Mosquitoes contribute to the transmission of deadly diseases such as Zika, dengue, Chikungunya fever, Rif Valley fever, and malaria. Of all of them, malaria is the one that most threatens people’s lives: In 2019 alone, 229 million cases and more than 400,000 deaths were recorded. Africa accounted for 67% (274,000) of all deaths in the world as a result of malaria.
The pandemic disrupts the fight against HIV, malaria and tuberculosis in poor countries: “The risk is going back years”
Malaria is caused by parasites that are transmitted to humans by the bite of infected female Anopheles mosquitoes. Different vector control strategies, such as indoor residual spraying and deployment of long-lasting insecticide nets, have played a key role in reducing malaria cases.
Yet these interventions also pose a number of problems.
On the one hand, in Africa, the insecticide resistance of most malaria vectors is increasing and continuing to increase.
On the other hand, and closely related to the above, is the fact that insecticides and mosquito nets, alone or in combination, will never be able to eradicate malaria in areas of high transmission. In particular, they are not considered at all effective in controlling anopheles vectors. They feed and rest indoors, and usually eat at night.
Consequently, new strategies are needed to complement the current controls. The key to designing them is understanding what attracts and repels these mosquitoes in relation to certain people. Precisely this opens the door to new tools and strategies, such as baits and chemical traps, to control and monitor malaria vectors.
In this sense, our research group at the University of Pretoria is working on a project that seeks to answer the following question: why do mosquitoes prefer some people over others?
We investigate if there really was any chemical difference between the skin surface of people who considered themselves attractive to mosquitoes and those who did not. In this regard, we were able to detect chemical differences between both groups.
In this way, our findings bring to the table two possible avenues of investigation. First, the chemical compounds most associated with individuals that attract mosquitoes could be used in chemical baits to trap mosquitoes outdoors. Second, it is possible to work with those other compounds that are more present in individuals that arouse less interest for mosquitoes and develop new repellants with them.
How mosquitoes find food
Female mosquitoes need to ingest blood for their eggs to develop. First, the female mosquito must find her ‘victim’. It can be very selective. For example, the mosquito Culex quinquefasciatus it feeds exclusively from birds.
Mosquitoes are in complex environments full of different signals or stimuli. Locating your favorite ‘victim’ involves a series of behaviors. It all starts when the mosquito realizes the presence of the ‘victim’. They often do this with the use of a wide variety of signals, such as carbon dioxide or visual cues.
From there, the female mosquito is guided by the signs of heat and humidity that surround the ‘victim’ and, finally, it is the body odor that influences the decision who and where to bite. These chemical signals present on the surface of the skin and used for communication within a species are called semiochemicals.
The reason why mosquitoes prefer some individuals over others lies precisely in the different semiochemicals found on the surface of human skin. The complexity of our skin poses a real challenge for chemical analysis. According to studies conducted to date from human skin secretions, there are more than 500 skin compounds. And there are many more chemicals that are not yet known.

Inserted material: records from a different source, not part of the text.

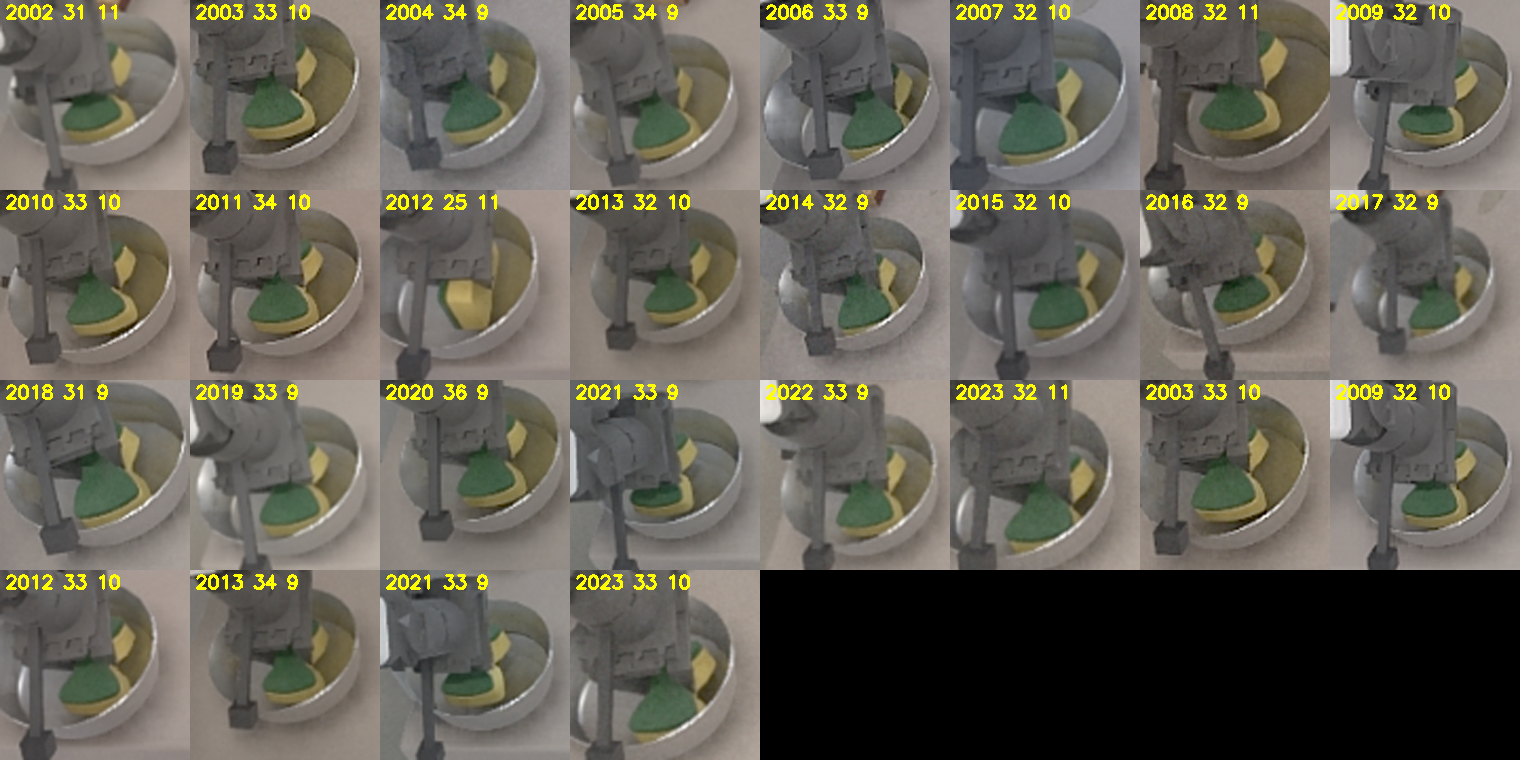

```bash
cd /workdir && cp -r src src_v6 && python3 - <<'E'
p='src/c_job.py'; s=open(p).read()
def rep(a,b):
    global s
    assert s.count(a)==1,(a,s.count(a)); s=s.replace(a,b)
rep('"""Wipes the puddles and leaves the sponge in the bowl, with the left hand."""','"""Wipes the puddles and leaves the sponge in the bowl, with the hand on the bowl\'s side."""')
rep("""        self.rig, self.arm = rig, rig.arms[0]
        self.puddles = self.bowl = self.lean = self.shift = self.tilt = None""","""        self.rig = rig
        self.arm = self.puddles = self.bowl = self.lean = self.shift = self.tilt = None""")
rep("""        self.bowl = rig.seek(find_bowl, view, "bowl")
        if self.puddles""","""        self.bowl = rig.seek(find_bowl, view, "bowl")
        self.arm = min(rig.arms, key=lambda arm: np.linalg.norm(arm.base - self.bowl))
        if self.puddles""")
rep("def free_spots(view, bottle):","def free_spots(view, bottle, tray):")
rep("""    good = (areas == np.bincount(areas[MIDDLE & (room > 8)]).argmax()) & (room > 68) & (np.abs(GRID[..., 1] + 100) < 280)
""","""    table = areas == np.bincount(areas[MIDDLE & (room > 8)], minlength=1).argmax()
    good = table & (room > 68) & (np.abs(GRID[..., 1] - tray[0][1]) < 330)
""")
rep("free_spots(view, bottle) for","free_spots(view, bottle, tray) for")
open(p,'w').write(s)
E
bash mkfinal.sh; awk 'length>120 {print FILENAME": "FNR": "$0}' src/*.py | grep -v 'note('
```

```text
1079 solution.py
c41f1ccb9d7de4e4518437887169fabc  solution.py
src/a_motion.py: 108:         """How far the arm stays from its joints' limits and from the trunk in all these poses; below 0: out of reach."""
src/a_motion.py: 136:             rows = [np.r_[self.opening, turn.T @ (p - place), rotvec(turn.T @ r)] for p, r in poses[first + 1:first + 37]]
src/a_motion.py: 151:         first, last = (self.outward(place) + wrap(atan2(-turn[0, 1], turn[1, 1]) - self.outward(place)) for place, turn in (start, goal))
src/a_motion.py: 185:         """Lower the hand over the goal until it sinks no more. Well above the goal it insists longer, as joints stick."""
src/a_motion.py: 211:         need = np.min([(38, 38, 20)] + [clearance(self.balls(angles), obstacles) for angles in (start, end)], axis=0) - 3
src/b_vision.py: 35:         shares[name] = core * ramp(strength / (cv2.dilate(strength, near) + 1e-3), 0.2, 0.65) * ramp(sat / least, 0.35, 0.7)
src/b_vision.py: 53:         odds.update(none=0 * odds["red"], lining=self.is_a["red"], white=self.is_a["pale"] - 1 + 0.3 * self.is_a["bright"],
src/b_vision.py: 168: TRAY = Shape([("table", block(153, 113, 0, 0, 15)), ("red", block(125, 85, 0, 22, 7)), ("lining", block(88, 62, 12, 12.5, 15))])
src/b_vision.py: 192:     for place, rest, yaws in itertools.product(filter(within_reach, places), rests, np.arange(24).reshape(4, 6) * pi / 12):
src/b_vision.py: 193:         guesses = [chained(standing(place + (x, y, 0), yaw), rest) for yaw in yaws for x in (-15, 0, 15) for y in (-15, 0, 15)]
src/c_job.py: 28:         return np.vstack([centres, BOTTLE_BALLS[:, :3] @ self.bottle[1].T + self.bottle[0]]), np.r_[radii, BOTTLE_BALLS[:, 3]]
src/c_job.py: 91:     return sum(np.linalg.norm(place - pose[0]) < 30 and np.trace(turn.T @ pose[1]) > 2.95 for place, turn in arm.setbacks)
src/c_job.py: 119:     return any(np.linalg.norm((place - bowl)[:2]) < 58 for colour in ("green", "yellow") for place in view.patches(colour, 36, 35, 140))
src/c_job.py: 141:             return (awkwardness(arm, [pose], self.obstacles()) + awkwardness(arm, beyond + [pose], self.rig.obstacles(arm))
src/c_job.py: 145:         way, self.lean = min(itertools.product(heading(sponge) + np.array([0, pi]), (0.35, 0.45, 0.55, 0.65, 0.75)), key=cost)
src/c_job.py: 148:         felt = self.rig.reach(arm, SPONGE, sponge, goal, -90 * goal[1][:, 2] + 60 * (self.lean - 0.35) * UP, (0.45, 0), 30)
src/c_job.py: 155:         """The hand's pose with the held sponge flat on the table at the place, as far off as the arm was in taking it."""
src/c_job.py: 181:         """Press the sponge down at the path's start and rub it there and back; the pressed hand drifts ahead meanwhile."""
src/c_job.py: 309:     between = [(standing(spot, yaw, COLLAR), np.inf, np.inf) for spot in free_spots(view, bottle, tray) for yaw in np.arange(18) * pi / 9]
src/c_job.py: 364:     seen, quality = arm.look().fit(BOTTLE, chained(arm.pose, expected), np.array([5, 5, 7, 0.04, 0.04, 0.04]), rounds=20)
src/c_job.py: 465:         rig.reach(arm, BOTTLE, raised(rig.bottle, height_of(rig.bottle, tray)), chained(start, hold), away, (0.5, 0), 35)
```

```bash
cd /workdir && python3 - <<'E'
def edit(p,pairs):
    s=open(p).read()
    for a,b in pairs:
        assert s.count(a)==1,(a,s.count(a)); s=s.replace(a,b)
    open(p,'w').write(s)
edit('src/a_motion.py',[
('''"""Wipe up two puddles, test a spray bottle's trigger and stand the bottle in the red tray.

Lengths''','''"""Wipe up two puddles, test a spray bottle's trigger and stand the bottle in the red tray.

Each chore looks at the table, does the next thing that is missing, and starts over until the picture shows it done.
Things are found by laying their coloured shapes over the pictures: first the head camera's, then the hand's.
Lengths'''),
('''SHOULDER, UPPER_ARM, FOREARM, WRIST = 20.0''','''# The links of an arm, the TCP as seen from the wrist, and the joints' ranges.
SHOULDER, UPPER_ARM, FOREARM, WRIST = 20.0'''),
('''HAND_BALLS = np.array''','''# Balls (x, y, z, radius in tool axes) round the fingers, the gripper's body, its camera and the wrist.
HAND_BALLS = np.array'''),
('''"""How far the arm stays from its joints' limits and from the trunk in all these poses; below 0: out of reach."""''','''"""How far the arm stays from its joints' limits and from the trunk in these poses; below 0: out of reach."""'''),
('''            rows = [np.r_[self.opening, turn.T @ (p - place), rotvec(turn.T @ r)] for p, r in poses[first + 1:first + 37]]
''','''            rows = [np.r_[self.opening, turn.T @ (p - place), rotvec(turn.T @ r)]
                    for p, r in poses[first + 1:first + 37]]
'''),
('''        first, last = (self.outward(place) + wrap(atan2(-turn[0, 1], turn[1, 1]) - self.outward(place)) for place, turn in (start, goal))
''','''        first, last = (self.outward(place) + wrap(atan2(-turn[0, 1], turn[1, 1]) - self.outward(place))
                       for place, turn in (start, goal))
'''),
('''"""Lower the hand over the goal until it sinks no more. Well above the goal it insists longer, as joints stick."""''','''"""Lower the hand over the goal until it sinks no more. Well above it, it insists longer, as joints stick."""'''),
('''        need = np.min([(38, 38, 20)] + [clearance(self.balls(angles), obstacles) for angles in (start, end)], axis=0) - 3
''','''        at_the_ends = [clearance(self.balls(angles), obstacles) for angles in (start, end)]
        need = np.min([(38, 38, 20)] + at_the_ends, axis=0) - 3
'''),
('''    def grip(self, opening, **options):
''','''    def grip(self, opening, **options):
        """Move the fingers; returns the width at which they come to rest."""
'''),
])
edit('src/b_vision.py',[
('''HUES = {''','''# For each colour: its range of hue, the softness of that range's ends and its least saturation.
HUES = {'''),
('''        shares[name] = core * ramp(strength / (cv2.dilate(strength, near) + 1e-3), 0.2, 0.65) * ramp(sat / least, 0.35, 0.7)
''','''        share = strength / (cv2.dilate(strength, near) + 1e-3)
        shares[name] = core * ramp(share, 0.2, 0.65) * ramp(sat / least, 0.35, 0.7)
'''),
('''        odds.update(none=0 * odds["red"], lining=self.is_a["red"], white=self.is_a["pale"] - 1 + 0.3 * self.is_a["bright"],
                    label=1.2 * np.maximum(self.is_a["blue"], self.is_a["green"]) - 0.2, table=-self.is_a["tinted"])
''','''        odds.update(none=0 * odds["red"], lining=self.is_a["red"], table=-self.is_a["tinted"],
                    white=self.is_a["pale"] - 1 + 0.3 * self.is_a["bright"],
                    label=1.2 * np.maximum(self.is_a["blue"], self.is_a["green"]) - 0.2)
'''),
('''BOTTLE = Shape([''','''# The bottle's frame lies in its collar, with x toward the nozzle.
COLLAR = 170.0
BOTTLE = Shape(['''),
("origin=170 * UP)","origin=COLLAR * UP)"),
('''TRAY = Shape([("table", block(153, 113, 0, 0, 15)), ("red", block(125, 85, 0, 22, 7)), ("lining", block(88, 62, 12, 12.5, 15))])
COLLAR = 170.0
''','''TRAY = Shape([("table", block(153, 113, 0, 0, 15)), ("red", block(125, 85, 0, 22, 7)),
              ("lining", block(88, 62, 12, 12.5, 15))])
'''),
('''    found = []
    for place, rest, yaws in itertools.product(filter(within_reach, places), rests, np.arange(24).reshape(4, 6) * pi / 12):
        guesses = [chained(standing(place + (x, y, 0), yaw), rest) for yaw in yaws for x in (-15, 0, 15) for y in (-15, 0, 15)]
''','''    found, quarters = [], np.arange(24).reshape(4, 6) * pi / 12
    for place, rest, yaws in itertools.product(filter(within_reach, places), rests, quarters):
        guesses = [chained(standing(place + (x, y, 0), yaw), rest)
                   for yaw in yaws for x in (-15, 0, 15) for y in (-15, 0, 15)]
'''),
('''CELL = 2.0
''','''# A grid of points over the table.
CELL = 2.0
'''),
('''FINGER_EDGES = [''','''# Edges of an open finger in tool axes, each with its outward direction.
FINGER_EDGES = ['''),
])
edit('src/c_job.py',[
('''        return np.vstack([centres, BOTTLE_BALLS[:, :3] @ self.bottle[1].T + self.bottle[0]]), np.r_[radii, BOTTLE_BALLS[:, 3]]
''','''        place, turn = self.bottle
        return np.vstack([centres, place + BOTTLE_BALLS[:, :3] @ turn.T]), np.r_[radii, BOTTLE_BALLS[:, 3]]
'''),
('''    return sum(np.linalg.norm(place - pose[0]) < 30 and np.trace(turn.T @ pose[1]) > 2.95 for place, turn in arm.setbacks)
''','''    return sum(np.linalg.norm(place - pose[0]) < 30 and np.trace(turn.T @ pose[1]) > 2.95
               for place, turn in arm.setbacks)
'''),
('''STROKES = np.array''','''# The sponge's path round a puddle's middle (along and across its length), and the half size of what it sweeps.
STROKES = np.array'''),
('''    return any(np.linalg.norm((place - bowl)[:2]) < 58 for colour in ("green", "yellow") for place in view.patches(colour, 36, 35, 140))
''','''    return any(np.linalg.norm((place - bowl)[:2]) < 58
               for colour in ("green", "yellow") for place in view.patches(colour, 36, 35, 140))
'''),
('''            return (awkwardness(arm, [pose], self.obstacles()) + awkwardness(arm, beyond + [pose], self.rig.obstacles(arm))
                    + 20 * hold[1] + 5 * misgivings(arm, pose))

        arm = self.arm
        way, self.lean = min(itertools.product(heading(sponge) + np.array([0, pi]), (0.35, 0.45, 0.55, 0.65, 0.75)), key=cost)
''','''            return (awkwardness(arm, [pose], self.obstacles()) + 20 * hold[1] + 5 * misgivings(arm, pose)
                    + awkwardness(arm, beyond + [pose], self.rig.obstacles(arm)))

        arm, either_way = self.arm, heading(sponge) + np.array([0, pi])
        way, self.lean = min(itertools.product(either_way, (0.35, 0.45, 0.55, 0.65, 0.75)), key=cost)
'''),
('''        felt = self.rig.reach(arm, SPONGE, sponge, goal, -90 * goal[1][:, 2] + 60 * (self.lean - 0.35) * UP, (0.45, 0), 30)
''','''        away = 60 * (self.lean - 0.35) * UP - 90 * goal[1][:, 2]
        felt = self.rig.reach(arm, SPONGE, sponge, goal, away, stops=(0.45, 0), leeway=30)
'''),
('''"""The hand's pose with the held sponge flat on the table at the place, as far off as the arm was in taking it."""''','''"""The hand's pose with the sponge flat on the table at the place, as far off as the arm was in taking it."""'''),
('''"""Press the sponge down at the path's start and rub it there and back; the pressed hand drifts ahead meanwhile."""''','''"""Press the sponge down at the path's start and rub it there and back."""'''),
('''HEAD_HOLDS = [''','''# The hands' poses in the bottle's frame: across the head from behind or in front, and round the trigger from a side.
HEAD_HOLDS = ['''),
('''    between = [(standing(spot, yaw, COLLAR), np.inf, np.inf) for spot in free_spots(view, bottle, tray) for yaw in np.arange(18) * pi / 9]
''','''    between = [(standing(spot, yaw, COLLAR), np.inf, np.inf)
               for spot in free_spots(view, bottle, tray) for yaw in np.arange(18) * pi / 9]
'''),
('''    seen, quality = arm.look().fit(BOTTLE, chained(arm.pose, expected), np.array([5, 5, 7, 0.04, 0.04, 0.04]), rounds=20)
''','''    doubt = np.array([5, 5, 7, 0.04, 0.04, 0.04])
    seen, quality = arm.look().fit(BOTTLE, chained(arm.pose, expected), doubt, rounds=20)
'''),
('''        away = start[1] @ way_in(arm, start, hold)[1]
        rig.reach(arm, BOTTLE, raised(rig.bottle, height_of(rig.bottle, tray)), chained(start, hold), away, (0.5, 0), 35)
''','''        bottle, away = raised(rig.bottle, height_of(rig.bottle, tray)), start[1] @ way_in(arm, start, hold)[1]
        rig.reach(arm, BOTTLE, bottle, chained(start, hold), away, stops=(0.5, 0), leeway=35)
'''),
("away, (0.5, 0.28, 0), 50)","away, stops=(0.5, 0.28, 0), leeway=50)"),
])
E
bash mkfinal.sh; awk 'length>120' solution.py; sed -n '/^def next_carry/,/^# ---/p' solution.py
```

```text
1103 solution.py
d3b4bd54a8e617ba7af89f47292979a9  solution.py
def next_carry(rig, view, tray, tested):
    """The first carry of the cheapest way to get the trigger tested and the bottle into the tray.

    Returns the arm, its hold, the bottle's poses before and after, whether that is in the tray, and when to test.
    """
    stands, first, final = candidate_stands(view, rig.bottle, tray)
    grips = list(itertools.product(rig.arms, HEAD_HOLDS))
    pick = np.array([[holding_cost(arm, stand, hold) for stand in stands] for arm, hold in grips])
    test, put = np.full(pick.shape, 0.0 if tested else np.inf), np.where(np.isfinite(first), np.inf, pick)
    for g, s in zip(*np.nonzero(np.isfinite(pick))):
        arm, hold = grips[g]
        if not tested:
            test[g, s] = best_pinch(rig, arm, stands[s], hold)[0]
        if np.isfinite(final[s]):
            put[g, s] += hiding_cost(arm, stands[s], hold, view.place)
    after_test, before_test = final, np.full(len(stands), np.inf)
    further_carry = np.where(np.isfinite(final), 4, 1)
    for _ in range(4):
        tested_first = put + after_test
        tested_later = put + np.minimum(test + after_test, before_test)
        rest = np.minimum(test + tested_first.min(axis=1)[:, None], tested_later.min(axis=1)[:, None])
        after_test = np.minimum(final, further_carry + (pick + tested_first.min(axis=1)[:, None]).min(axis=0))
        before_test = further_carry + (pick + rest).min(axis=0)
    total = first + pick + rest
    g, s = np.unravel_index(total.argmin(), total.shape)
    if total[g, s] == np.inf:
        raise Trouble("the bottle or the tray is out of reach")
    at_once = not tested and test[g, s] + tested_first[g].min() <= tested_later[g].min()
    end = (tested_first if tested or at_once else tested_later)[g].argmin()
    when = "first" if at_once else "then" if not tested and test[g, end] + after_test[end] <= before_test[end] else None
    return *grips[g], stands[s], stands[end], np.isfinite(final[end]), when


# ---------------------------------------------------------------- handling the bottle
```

Nowadays, thanks to sophisticated analytical techniques, we are beginning to know the semiochemicals of mosquitoes and we are even investigating possible semiochemical mixtures. It is suspected that some chemicals could be working together to attract or repel mosquitoes.
The volunteers participating in the study were compared with each other to try to discover how attractive each one was to the mosquitoes, and if they preferred to bite some areas or others of their skin.
Volatile and semi-volatile compounds (those that mosquitoes use to find and navigate their human host) of a very wide variety of chemicals (69 in total) were detected and it was concluded that these are the ones that give rise to the differences that exist in the chemical profiles of the skin’s surface.
To our knowledge, there was no prior knowledge of 31 of the compounds detected on the skin surface.
Also we set out to investigate the last step mosquitoes take in their search for a victim: how to land on the right host and then treat them to a bite. For this we use a high performance liquid chromatography system with high resolution mass spectrometry and ion mobility.
In this way, we identified 20 compounds involved in the final mosquito bite.
A way forward
The attractant or repellent compounds that we have identified could prove useful for future malaria vector control programs. Therefore, more biological studies are needed to test these compounds in female mosquitoes.
The non-invasive techniques for taking skin samples used by our research group have laid the foundations for the detailed examination of the surface of the human skin, not only for applications related to vector control, but also for its use in the usual ones. population health reviews.